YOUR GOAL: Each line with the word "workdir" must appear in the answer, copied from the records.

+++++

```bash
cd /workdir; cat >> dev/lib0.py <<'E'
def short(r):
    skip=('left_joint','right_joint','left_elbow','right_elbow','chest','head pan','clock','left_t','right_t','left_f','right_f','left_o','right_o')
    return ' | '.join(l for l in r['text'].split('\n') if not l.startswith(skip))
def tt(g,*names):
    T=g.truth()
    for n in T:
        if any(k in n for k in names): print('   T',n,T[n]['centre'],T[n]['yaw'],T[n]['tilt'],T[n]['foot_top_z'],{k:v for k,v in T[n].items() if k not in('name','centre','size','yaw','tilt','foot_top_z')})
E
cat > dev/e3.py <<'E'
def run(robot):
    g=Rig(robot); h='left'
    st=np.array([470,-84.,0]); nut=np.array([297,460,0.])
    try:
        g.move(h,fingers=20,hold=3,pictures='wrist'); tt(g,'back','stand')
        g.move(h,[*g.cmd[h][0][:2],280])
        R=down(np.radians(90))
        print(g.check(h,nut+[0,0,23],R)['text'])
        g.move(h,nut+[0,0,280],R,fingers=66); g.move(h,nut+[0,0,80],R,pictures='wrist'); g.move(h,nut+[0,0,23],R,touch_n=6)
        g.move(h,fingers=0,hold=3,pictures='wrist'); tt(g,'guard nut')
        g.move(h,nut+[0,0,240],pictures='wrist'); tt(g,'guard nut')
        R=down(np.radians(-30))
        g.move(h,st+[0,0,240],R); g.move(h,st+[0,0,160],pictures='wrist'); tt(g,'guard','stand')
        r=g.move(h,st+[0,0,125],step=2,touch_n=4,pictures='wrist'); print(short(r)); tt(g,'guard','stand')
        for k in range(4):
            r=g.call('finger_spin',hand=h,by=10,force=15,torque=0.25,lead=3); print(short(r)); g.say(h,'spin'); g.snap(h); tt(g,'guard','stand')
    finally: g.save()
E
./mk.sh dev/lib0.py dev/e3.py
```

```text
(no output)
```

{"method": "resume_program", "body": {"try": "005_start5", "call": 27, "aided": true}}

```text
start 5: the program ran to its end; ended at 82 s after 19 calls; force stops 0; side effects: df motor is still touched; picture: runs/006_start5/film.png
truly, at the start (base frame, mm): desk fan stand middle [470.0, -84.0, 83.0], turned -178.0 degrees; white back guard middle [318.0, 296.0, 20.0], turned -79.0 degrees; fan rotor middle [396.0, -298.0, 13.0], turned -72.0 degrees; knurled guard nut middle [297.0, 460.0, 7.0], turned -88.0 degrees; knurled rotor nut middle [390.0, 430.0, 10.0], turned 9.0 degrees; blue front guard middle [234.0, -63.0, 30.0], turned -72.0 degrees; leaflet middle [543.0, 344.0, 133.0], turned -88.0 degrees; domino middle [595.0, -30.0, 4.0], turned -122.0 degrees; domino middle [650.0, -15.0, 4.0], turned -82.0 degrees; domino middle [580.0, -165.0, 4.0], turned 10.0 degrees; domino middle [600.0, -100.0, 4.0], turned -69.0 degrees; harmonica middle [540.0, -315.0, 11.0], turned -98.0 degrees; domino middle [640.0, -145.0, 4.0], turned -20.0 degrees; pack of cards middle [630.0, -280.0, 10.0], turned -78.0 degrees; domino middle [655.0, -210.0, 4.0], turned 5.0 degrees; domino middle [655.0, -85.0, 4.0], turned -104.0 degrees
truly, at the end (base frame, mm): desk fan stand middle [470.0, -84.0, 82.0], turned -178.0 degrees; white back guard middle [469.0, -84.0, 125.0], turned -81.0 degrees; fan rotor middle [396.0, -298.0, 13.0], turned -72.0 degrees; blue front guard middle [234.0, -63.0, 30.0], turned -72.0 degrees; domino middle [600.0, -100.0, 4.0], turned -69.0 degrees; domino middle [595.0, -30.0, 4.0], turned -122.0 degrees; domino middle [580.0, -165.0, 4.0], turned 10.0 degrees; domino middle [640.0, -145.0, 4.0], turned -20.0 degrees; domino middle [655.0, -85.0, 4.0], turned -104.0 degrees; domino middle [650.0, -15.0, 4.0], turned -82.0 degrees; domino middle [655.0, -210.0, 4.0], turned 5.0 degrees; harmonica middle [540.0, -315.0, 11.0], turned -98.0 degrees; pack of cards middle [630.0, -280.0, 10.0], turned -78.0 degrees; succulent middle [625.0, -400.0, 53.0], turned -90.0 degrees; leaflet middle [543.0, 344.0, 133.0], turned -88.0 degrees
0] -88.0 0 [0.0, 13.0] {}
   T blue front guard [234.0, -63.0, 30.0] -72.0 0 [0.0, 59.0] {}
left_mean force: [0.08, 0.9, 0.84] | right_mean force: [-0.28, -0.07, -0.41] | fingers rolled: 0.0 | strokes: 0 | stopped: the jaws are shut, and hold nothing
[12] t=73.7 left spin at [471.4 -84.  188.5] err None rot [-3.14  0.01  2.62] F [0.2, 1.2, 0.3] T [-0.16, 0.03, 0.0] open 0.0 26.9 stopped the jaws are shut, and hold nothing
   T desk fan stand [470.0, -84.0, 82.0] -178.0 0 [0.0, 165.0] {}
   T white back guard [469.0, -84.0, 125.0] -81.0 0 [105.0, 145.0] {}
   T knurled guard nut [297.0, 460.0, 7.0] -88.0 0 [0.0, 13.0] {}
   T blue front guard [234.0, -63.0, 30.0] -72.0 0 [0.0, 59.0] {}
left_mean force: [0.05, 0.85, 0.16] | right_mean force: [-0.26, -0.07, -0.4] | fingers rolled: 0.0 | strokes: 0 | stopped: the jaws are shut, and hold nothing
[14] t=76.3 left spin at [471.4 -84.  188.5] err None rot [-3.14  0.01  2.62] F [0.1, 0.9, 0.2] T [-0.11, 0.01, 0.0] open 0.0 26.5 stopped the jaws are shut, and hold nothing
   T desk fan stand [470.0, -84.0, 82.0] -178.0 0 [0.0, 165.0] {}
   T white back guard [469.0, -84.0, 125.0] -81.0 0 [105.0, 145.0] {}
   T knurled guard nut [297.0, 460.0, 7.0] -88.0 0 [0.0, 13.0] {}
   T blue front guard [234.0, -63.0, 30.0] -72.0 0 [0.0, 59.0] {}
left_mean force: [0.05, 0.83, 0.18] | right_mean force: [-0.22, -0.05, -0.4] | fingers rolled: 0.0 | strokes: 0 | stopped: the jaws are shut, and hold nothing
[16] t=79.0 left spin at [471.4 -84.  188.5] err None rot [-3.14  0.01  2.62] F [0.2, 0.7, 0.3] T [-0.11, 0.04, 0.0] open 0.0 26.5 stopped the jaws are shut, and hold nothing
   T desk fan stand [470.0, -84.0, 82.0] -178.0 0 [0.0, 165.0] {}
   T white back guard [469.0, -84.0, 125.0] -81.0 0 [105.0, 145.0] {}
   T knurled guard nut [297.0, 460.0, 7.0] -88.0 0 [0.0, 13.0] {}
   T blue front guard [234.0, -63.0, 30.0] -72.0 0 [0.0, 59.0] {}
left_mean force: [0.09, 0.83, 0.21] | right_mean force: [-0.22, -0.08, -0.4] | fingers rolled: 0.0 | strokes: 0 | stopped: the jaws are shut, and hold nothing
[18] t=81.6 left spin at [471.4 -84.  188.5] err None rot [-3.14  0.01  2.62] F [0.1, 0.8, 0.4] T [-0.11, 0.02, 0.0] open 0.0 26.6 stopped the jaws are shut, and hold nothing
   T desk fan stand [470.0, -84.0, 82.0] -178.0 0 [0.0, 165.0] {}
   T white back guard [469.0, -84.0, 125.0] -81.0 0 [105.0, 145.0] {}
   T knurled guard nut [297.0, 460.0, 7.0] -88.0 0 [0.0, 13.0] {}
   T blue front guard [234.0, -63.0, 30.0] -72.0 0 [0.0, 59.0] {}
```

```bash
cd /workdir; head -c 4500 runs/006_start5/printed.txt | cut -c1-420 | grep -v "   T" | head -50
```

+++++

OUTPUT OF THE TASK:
cd /workdir; cat >> dev/lib0.py <<'E'
cd /workdir; head -c 4500 runs/006_start5/printed.txt | cut -c1-420 | grep -v "   T" | head -50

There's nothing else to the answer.